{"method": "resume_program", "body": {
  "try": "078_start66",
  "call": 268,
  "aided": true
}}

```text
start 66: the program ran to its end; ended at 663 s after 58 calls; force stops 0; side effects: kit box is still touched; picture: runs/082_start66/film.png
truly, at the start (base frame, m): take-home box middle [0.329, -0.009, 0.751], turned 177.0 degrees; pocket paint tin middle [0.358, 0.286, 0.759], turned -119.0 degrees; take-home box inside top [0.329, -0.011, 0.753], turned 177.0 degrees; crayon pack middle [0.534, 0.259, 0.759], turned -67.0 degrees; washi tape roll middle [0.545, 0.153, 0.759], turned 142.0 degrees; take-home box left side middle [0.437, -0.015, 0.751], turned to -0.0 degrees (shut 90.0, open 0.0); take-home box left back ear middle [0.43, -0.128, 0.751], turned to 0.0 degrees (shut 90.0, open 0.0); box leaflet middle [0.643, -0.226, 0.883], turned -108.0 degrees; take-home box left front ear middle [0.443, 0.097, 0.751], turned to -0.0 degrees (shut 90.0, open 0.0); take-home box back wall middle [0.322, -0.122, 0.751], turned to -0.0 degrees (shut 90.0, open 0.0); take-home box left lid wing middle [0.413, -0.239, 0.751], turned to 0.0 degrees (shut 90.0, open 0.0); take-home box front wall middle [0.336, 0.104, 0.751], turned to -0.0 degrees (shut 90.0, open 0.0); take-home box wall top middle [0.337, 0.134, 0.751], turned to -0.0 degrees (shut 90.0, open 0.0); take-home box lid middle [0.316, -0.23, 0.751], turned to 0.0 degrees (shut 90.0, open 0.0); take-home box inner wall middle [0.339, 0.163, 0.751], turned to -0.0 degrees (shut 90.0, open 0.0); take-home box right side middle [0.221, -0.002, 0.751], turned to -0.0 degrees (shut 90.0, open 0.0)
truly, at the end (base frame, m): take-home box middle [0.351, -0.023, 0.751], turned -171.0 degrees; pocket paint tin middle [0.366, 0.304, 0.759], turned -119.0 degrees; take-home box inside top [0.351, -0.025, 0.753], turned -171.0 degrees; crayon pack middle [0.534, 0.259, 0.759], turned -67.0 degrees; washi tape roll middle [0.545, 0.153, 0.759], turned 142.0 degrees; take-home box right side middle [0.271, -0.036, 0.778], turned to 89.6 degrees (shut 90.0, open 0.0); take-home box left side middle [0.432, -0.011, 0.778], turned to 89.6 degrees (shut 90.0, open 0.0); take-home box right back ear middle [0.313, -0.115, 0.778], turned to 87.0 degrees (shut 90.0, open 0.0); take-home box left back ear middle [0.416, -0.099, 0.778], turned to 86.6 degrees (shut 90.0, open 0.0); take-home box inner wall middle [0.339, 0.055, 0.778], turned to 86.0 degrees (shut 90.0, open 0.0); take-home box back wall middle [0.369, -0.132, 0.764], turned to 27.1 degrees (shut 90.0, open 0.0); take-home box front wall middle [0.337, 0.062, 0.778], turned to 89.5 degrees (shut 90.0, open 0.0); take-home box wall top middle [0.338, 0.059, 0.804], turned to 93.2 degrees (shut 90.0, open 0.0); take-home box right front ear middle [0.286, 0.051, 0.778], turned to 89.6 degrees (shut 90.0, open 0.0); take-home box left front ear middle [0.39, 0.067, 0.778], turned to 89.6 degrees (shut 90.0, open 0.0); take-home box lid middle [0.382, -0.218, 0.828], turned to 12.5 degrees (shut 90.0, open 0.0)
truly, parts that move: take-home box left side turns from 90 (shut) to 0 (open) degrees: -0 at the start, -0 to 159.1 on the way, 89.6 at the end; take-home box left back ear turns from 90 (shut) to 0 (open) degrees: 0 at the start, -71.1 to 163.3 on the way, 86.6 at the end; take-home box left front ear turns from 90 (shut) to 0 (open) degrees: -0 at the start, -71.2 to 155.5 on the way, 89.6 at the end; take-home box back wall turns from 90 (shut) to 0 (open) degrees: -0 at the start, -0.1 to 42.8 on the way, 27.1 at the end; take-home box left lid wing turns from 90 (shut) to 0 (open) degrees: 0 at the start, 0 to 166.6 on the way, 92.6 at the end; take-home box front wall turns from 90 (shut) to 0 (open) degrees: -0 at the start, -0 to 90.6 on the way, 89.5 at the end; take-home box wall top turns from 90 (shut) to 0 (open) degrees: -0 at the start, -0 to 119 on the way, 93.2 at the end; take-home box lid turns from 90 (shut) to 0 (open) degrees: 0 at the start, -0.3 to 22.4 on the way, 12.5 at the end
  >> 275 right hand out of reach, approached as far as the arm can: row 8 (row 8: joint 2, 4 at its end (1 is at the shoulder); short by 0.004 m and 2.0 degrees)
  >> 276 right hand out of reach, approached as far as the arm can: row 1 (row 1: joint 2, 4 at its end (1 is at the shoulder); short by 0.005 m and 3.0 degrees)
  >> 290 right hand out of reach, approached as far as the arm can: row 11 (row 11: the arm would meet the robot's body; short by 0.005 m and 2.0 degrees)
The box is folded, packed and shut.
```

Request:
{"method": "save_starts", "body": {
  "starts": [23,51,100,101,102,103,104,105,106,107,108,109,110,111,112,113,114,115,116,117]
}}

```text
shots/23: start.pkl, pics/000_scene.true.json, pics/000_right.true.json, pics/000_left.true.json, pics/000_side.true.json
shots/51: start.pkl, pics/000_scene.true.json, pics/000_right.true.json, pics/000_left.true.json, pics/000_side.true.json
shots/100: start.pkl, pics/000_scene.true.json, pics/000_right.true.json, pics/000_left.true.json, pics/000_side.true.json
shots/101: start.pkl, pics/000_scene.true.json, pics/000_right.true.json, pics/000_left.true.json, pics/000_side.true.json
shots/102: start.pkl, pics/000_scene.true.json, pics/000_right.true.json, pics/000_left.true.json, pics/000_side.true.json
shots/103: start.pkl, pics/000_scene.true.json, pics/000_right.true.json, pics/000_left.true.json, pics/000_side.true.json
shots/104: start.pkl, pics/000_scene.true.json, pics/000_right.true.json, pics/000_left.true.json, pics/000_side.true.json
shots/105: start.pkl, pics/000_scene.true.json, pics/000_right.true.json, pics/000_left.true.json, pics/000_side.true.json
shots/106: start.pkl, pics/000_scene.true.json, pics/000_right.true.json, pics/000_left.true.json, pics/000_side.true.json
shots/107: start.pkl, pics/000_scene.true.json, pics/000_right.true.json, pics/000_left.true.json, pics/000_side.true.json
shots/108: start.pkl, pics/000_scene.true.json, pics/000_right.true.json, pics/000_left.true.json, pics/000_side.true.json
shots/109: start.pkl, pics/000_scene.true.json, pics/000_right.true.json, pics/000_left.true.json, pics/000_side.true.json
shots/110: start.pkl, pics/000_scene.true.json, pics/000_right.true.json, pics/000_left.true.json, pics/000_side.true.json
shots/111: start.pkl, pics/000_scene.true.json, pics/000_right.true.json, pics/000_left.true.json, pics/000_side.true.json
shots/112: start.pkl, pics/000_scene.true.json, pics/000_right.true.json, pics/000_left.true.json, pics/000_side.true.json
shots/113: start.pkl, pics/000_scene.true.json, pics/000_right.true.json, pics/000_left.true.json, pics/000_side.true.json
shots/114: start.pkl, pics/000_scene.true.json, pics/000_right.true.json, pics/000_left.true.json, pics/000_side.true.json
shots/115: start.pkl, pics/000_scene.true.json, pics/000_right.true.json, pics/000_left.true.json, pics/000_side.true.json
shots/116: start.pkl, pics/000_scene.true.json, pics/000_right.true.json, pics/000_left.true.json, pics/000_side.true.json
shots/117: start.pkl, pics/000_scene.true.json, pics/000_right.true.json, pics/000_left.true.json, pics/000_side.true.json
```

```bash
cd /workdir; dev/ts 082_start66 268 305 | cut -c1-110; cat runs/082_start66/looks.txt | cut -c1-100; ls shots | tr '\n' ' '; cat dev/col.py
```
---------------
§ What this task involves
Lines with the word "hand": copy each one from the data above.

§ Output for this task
  >> 275 right hand out of reach, approached as far as the arm can: row 8 (row 8: joint 2, 4 at its end (1 is at the shoulder); short by 0.004 m and 2.0 degrees)
  >> 276 right hand out of reach, approached as far as the arm can: row 1 (row 1: joint 2, 4 at its end (1 is at the shoulder); short by 0.005 m and 3.0 degrees)
  >> 290 right hand out of reach, approached as far as the arm can: row 11 (row 11: the arm would meet the robot's body; short by 0.005 m and 2.0 degrees)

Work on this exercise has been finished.